Я снова подхожу к дому рабби Лосы. Малыш с оливковой кожей и прядями черных волос, ниспадающих на лоб, следит за мной и машет рукой. Внезапно я осознаю, что это ребенок одного из наших соседей, Диди Молшо. Будь благословен Тот, Кто спасает маленьких детей. Я машу ему в ответ.
Вдруг его рот открывается, и он показывает на что-то у меня за спиной. Я оборачиваюсь и отпрыгиваю от летящего в меня полена. Сразу следом за ним летит еще одно. Оно вскользь попадает мне по уху. Я падаю. Ощупав рану, я обнаруживаю на пальцах кровь. Мой противник отклоняется и ухмыляется довольно и презрительно. Его рот — замшелые бурые развалины. Он плюется и разражается кашлем. Я поднимаюсь, делая вид, что у меня кружится голова. Он смеется, и я с разбега врезаюсь в него. Он слабее, чем я думал, — кости, усы да желтая кожа. Приложившись спиной, он задыхается, потом орет:
— Маранский пес!
Я угрожающе встаю над ним и прикладываю палец к губам.
— Твои уши все еще при тебе. Если хочешь, чтобы они и дальше у тебя оставались, ты должен соблюдать Божественную тишину.
Он встает, отряхивает штаны, оглядывается на толпу.
— Это всего лишь еврей, — говорит он, чтобы не потерять лицо. — Не стоит беспокойства.
Повернувшись, чтобы уйти, я ловлю взгляд Диди. Он понял, как дать мне знать о приближении торговца дровами. Он кивает в знак того, что все в порядке, когда я подхожу к нему.
— Ушел? — спрашиваю я.
— Уже в конце улицы. Но слушай, Б е ри, пока ты дрался, рабби Лоса ушел. Он выбежал из дома.
Когда я подхожу к дому, моя мать подметает вымощенный серым камнем двор. Она не спрашивает, где я был.
— Всюду грязь! — говорит она в ответ на мой вопросительный взгляд.
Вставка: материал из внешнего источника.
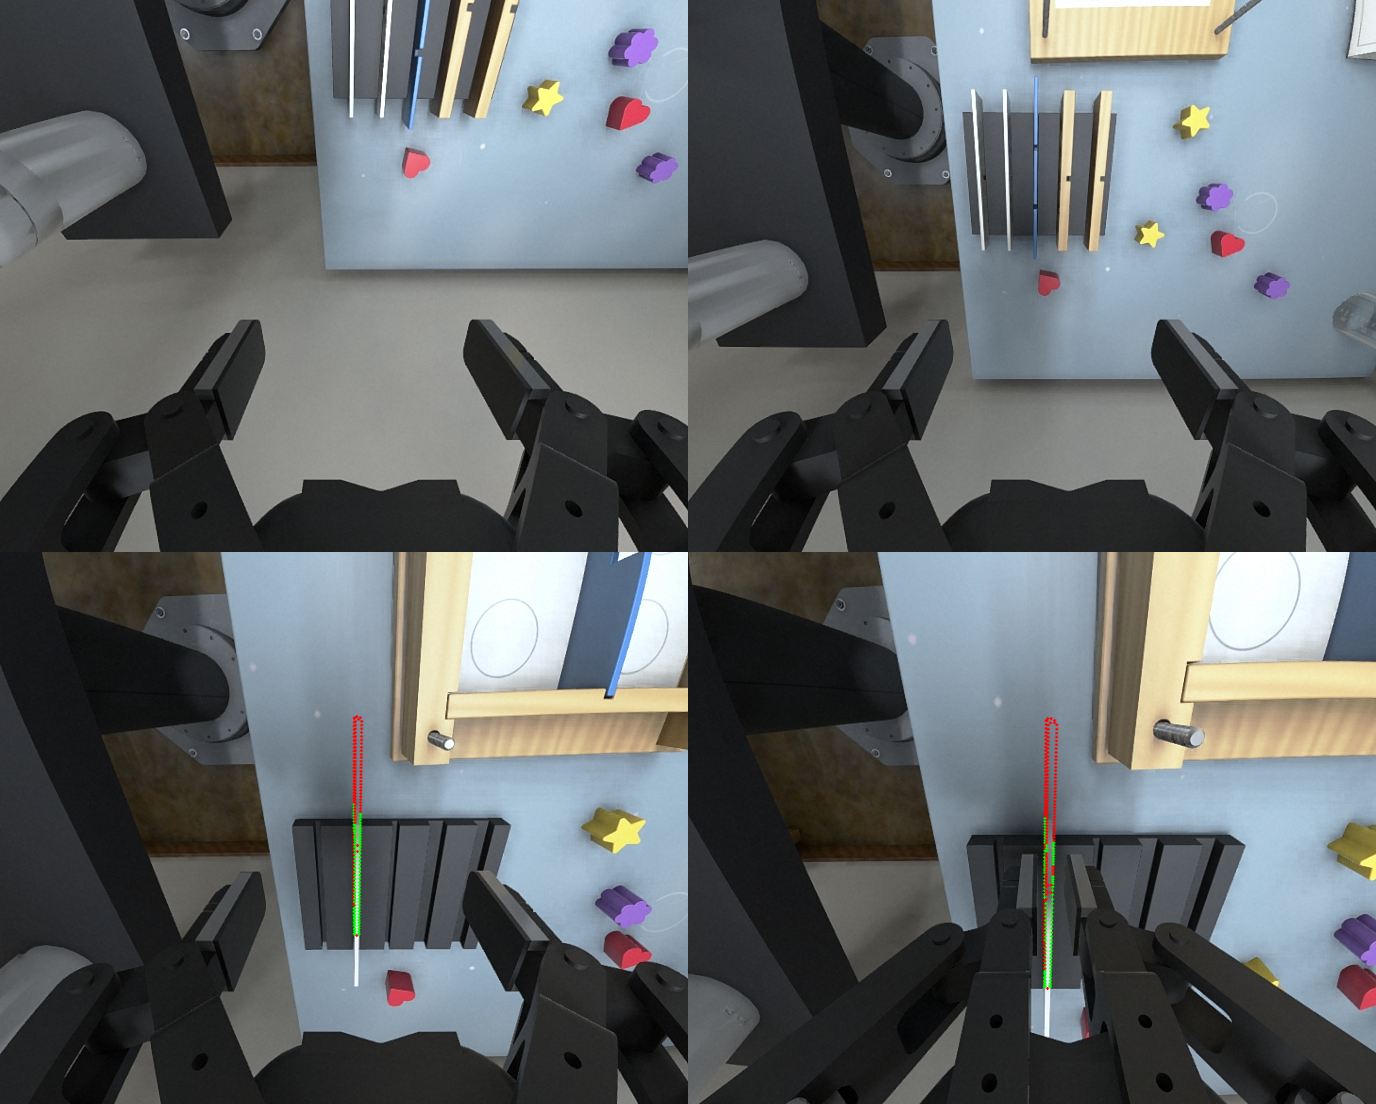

Реза готовит на очаге треску и яйца.
— Ты случайно не заглядывала к Фариду? — спрашиваю я.
— Он все еще в кровати твоей матери. Ах, да, и посмотри на столе, — добавляет она. — Тебе там что-то оставил господин Соломон.
Соломон, мохель , которого я нашел в микве , принес мне толстенный перевод на латынь комментариев к « De Anima » Аристотеля, видимо, в благодарность за освобождение из купальни.
— Давно он заходил? — спрашиваю я.
— С час назад.
— Он не говорил, почему он это оставил?
Реза демонстрирует мне таинственную улыбку.
— Он сказал: «Подарок для моего маленького Шээлат-Халома ».
Я отволакиваю книгу к себе в комнату и бросаю ее на постель. Через внутреннее окошко я вижу, как Синфа отскребает пол в лавке. Она смотрит на меня затуманенными глазами, пока я перебираюсь через подоконник.
— Ночью я давала Фариду воду, как ты и сказал, — сухо говорит она. — А еще он съел два яйца, которые я сварила.
— Спасибо, ты умница. У тебя все хорошо?
— Да, все нормально. Ты не побудешь немножко дома? Поешь чего-нибудь.